La civilisation européenne occidentalisée est aujourd'hui à court d’idées, et plus encore, à court de volonté propre. L'individualisme "aristocratique" nietzschéen, forme particulière de l'individualisme anarchiste sans en être vraiment, devra donc dépasser le blocage actuel de la résignation et de la soumission aux convictions de la Modernité de telle façon à ce que puissent s’affirmer librement les individus en eux-mêmes et en leurs libres associations.
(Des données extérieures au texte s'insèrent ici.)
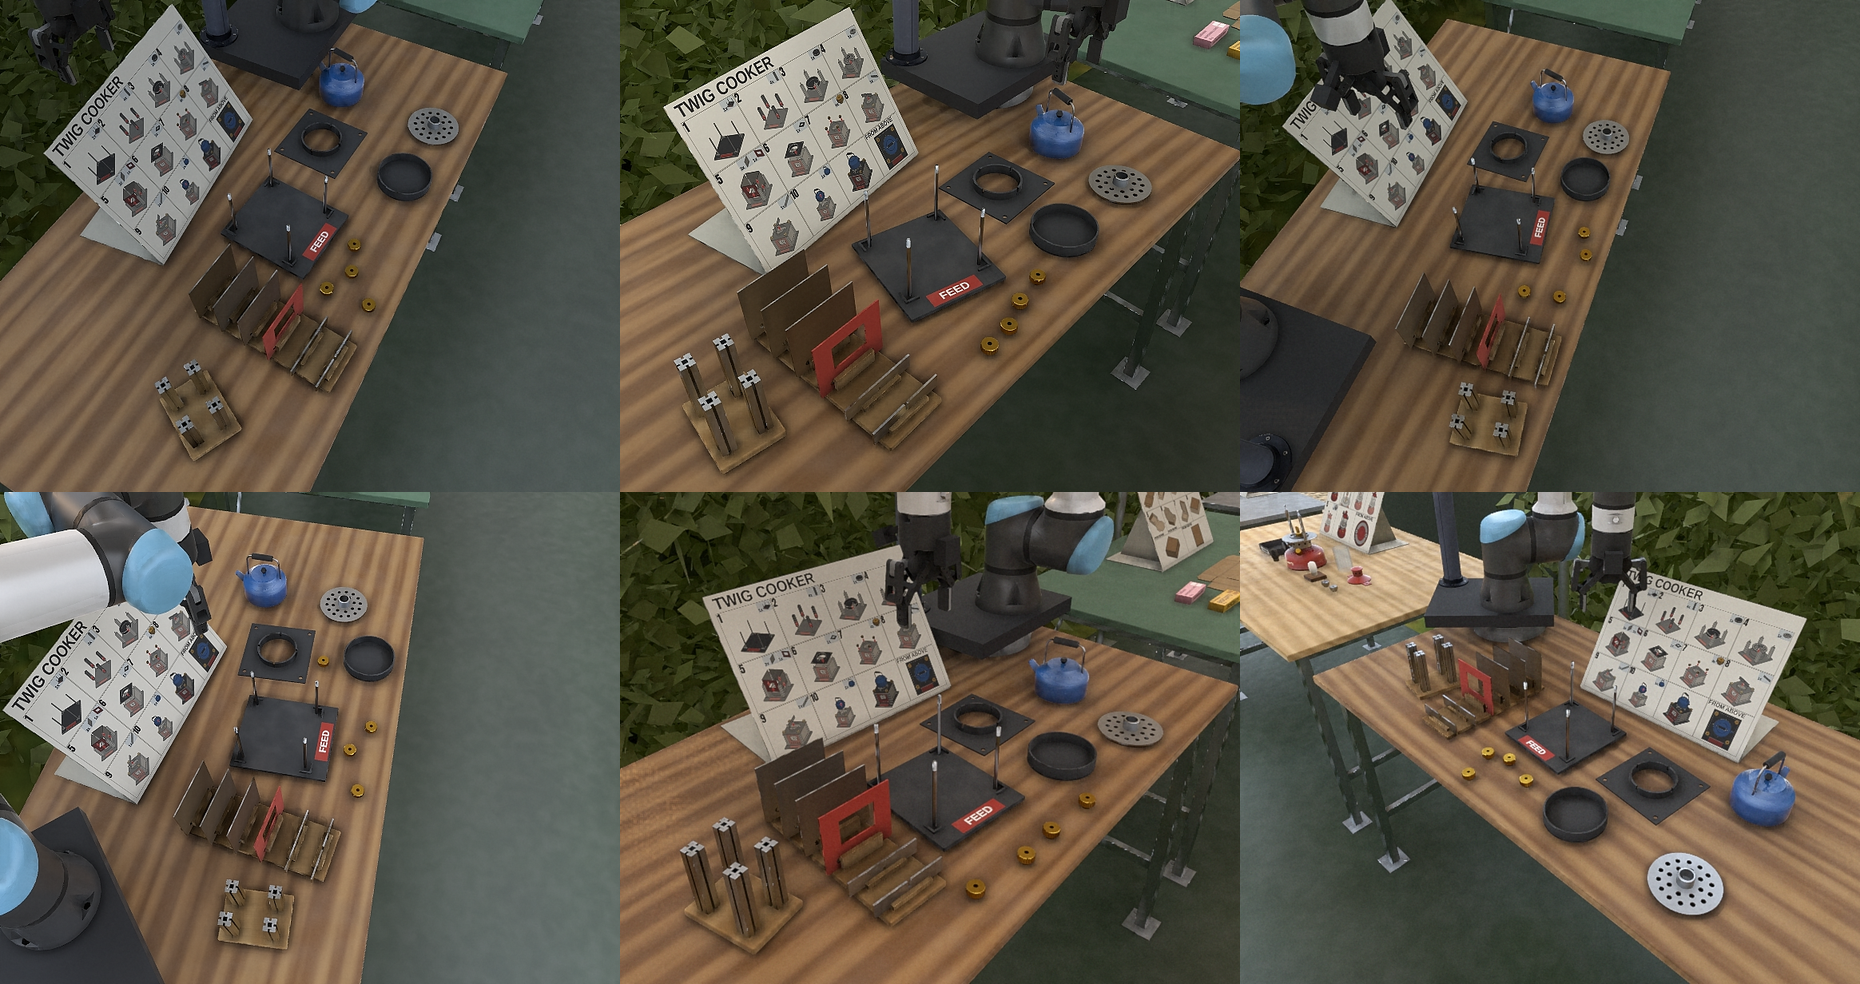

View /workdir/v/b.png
C’est par le respect de chacune des singularités humaines et de l’inégalité ontologique qui les met en lien, par la subsidiarité bien comprise, par la justice sans préjugés de classe, et par la consécration d’une nouvelle "aristocratie" du "devoir", que les habitants actuels de l'Europe pourrons reconstruire souverainement une Puissance qui leur sera propre et qui consacrera leur besoin de se soumettre la politique comme l'économique en tant qu’instruments de leur volonté, de leur autonomie et de leur liberté. En cela, ils retrouveront le goût de leur humanisme originel, d'un type "antique" d'humanisme !

Le temps serait-il donc venu de faire de l'Europe un Imperium civilisationnel, et de ne plus rejeter toute idée de Puissance au nom d'une "liberté" idéalisée ? Car le monde qui se dessine est celui où s'affirmeront et les individus et les Imperii  civilisationnels ! À nous, hommes de conscience, d'en prendre acte !!